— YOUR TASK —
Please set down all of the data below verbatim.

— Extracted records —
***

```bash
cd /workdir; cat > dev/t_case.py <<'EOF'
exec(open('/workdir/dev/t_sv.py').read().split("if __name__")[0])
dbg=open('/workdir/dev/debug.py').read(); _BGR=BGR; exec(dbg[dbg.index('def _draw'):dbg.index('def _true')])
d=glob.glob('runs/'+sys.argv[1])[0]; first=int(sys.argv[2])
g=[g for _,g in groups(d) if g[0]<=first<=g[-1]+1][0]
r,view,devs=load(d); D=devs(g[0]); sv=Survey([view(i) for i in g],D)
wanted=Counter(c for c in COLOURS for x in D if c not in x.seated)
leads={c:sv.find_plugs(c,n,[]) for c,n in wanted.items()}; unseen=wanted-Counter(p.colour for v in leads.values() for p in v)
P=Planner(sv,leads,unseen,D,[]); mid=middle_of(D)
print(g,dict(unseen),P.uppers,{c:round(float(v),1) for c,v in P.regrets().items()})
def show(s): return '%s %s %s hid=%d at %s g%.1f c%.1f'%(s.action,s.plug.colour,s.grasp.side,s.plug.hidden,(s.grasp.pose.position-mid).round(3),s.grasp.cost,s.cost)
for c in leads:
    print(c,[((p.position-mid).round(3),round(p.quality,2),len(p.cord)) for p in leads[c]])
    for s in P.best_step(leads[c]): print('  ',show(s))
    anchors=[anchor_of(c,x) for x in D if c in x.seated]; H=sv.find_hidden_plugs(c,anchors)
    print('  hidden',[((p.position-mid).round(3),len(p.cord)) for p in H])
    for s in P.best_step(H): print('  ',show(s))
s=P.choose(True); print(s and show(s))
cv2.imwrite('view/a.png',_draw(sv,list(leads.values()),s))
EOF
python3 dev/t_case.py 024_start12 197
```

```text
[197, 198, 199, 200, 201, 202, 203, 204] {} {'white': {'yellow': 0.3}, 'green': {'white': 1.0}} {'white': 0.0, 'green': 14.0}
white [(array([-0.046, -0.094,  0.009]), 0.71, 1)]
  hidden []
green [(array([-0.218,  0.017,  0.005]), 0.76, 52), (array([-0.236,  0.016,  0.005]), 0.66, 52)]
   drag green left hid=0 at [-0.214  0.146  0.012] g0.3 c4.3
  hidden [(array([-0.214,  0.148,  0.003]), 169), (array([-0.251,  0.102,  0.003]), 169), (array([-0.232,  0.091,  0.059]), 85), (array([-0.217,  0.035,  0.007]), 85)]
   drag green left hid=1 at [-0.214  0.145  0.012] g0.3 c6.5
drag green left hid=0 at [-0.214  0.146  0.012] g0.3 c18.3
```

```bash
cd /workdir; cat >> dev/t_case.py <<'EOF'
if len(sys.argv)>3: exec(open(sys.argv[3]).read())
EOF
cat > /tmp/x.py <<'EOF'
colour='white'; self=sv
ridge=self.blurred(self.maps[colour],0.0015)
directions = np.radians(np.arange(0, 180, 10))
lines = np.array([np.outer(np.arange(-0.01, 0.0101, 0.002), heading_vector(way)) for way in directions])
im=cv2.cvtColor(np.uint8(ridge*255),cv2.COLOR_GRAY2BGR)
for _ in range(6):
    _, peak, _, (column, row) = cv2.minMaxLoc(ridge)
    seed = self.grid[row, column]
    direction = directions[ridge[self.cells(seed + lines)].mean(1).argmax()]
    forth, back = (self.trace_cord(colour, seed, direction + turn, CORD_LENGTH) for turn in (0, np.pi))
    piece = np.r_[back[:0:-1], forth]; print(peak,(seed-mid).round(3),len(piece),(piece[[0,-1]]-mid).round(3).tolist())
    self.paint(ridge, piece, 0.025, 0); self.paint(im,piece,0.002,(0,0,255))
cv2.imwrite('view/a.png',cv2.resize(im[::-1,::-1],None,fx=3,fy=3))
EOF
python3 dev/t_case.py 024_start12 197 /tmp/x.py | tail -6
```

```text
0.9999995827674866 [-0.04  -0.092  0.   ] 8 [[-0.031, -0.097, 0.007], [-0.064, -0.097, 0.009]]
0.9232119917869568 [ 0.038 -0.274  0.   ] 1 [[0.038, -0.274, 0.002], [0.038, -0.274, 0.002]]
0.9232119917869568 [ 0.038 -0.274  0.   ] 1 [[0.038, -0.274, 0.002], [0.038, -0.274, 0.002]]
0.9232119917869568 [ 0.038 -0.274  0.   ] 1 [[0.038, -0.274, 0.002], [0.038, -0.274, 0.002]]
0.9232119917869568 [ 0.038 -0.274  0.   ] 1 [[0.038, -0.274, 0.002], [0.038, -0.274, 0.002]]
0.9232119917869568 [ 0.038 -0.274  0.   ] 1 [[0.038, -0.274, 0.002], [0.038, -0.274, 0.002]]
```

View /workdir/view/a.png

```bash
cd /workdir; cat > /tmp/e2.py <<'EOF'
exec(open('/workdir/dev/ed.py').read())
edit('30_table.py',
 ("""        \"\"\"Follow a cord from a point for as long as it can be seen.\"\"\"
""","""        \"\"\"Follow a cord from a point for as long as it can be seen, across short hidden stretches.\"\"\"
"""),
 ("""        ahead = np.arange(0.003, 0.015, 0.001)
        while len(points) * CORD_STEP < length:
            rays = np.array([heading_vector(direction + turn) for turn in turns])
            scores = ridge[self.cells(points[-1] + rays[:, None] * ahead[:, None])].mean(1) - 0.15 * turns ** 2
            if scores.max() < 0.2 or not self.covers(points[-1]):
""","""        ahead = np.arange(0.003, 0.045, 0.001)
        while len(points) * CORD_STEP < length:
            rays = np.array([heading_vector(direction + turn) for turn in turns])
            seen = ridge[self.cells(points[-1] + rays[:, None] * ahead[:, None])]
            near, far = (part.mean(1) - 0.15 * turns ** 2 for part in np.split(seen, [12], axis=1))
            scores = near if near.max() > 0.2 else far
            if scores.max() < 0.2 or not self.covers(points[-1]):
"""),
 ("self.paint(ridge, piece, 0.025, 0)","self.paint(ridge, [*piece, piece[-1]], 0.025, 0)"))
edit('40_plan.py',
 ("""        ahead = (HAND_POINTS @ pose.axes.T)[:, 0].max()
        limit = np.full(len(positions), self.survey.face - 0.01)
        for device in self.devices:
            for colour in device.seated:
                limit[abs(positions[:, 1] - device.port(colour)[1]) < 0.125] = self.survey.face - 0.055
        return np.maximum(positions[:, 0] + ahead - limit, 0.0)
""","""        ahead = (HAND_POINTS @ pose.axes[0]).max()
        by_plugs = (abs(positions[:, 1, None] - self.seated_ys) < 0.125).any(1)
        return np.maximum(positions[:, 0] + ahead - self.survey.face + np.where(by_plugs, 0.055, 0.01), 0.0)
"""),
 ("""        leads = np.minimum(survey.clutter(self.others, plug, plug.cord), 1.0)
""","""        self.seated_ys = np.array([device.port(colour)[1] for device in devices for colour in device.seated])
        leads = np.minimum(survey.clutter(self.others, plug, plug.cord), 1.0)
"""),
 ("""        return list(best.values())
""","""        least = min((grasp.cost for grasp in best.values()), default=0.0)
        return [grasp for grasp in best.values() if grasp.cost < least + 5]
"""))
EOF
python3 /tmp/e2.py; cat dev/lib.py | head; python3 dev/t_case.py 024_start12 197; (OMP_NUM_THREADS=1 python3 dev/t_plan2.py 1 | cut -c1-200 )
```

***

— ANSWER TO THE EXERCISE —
```bash
cd /workdir; cat > dev/t_case.py <<'EOF'
exec(open('/workdir/dev/t_sv.py').read().split("if __name__")[0])
dbg=open('/workdir/dev/debug.py').read(); _BGR=BGR; exec(dbg[dbg.index('def _draw'):dbg.index('def _true')])
d=glob.glob('runs/'+sys.argv[1])[0]; first=int(sys.argv[2])
g=[g for _,g in groups(d) if g[0]<=first<=g[-1]+1][0]
r,view,devs=load(d); D=devs(g[0]); sv=Survey([view(i) for i in g],D)
wanted=Counter(c for c in COLOURS for x in D if c not in x.seated)
leads={c:sv.find_plugs(c,n,[]) for c,n in wanted.items()}; unseen=wanted-Counter(p.colour for v in leads.values() for p in v)
P=Planner(sv,leads,unseen,D,[]); mid=middle_of(D)
print(g,dict(unseen),P.uppers,{c:round(float(v),1) for c,v in P.regrets().items()})
def show(s): return '%s %s %s hid=%d at %s g%.1f c%.1f'%(s.action,s.plug.colour,s.grasp.side,s.plug.hidden,(s.grasp.pose.position-mid).round(3),s.grasp.cost,s.cost)
for c in leads:
    print(c,[((p.position-mid).round(3),round(p.quality,2),len(p.cord)) for p in leads[c]])
    for s in P.best_step(leads[c]): print('  ',show(s))
    anchors=[anchor_of(c,x) for x in D if c in x.seated]; H=sv.find_hidden_plugs(c,anchors)
    print('  hidden',[((p.position-mid).round(3),len(p.cord)) for p in H])
    for s in P.best_step(H): print('  ',show(s))
s=P.choose(True); print(s and show(s))
cv2.imwrite('view/a.png',_draw(sv,list(leads.values()),s))
EOF
python3 dev/t_case.py 024_start12 197
```

```text
[197, 198, 199, 200, 201, 202, 203, 204] {} {'white': {'yellow': 0.3}, 'green': {'white': 1.0}} {'white': 0.0, 'green': 14.0}
white [(array([-0.046, -0.094,  0.009]), 0.71, 1)]
  hidden []
green [(array([-0.218,  0.017,  0.005]), 0.76, 52), (array([-0.236,  0.016,  0.005]), 0.66, 52)]
   drag green left hid=0 at [-0.214  0.146  0.012] g0.3 c4.3
  hidden [(array([-0.214,  0.148,  0.003]), 169), (array([-0.251,  0.102,  0.003]), 169), (array([-0.232,  0.091,  0.059]), 85), (array([-0.217,  0.035,  0.007]), 85)]
   drag green left hid=1 at [-0.214  0.145  0.012] g0.3 c6.5
drag green left hid=0 at [-0.214  0.146  0.012] g0.3 c18.3
```

```bash
cd /workdir; cat >> dev/t_case.py <<'EOF'
if len(sys.argv)>3: exec(open(sys.argv[3]).read())
EOF
cat > /tmp/x.py <<'EOF'
colour='white'; self=sv
ridge=self.blurred(self.maps[colour],0.0015)
directions = np.radians(np.arange(0, 180, 10))
lines = np.array([np.outer(np.arange(-0.01, 0.0101, 0.002), heading_vector(way)) for way in directions])
im=cv2.cvtColor(np.uint8(ridge*255),cv2.COLOR_GRAY2BGR)
for _ in range(6):
    _, peak, _, (column, row) = cv2.minMaxLoc(ridge)
    seed = self.grid[row, column]
    direction = directions[ridge[self.cells(seed + lines)].mean(1).argmax()]
    forth, back = (self.trace_cord(colour, seed, direction + turn, CORD_LENGTH) for turn in (0, np.pi))
    piece = np.r_[back[:0:-1], forth]; print(peak,(seed-mid).round(3),len(piece),(piece[[0,-1]]-mid).round(3).tolist())
    self.paint(ridge, piece, 0.025, 0); self.paint(im,piece,0.002,(0,0,255))
cv2.imwrite('view/a.png',cv2.resize(im[::-1,::-1],None,fx=3,fy=3))
EOF
python3 dev/t_case.py 024_start12 197 /tmp/x.py | tail -6
```

```text
0.9999995827674866 [-0.04  -0.092  0.   ] 8 [[-0.031, -0.097, 0.007], [-0.064, -0.097, 0.009]]
0.9232119917869568 [ 0.038 -0.274  0.   ] 1 [[0.038, -0.274, 0.002], [0.038, -0.274, 0.002]]
0.9232119917869568 [ 0.038 -0.274  0.   ] 1 [[0.038, -0.274, 0.002], [0.038, -0.274, 0.002]]
0.9232119917869568 [ 0.038 -0.274  0.   ] 1 [[0.038, -0.274, 0.002], [0.038, -0.274, 0.002]]
0.9232119917869568 [ 0.038 -0.274  0.   ] 1 [[0.038, -0.274, 0.002], [0.038, -0.274, 0.002]]
0.9232119917869568 [ 0.038 -0.274  0.   ] 1 [[0.038, -0.274, 0.002], [0.038, -0.274, 0.002]]
```

View /workdir/view/a.png

```bash
cd /workdir; cat > /tmp/e2.py <<'EOF'
exec(open('/workdir/dev/ed.py').read())
edit('30_table.py',
 ("""        \"\"\"Follow a cord from a point for as long as it can be seen.\"\"\"
""","""        \"\"\"Follow a cord from a point for as long as it can be seen, across short hidden stretches.\"\"\"
"""),
 ("""        ahead = np.arange(0.003, 0.015, 0.001)
        while len(points) * CORD_STEP < length:
            rays = np.array([heading_vector(direction + turn) for turn in turns])
            scores = ridge[self.cells(points[-1] + rays[:, None] * ahead[:, None])].mean(1) - 0.15 * turns ** 2
            if scores.max() < 0.2 or not self.covers(points[-1]):
""","""        ahead = np.arange(0.003, 0.045, 0.001)
        while len(points) * CORD_STEP < length:
            rays = np.array([heading_vector(direction + turn) for turn in turns])
            seen = ridge[self.cells(points[-1] + rays[:, None] * ahead[:, None])]
            near, far = (part.mean(1) - 0.15 * turns ** 2 for part in np.split(seen, [12], axis=1))
            scores = near if near.max() > 0.2 else far
            if scores.max() < 0.2 or not self.covers(points[-1]):
"""),
 ("self.paint(ridge, piece, 0.025, 0)","self.paint(ridge, [*piece, piece[-1]], 0.025, 0)"))
edit('40_plan.py',
 ("""        ahead = (HAND_POINTS @ pose.axes.T)[:, 0].max()
        limit = np.full(len(positions), self.survey.face - 0.01)
        for device in self.devices:
            for colour in device.seated:
                limit[abs(positions[:, 1] - device.port(colour)[1]) < 0.125] = self.survey.face - 0.055
        return np.maximum(positions[:, 0] + ahead - limit, 0.0)
""","""        ahead = (HAND_POINTS @ pose.axes[0]).max()
        by_plugs = (abs(positions[:, 1, None] - self.seated_ys) < 0.125).any(1)
        return np.maximum(positions[:, 0] + ahead - self.survey.face + np.where(by_plugs, 0.055, 0.01), 0.0)
"""),
 ("""        leads = np.minimum(survey.clutter(self.others, plug, plug.cord), 1.0)
""","""        self.seated_ys = np.array([device.port(colour)[1] for device in devices for colour in device.seated])
        leads = np.minimum(survey.clutter(self.others, plug, plug.cord), 1.0)
"""),
 ("""        return list(best.values())
""","""        least = min((grasp.cost for grasp in best.values()), default=0.0)
        return [grasp for grasp in best.values() if grasp.cost < least + 5]
"""))
EOF
python3 /tmp/e2.py; cat dev/lib.py | head; python3 dev/t_case.py 024_start12 197; (OMP_NUM_THREADS=1 python3 dev/t_plan2.py 1 | cut -c1-200 )
```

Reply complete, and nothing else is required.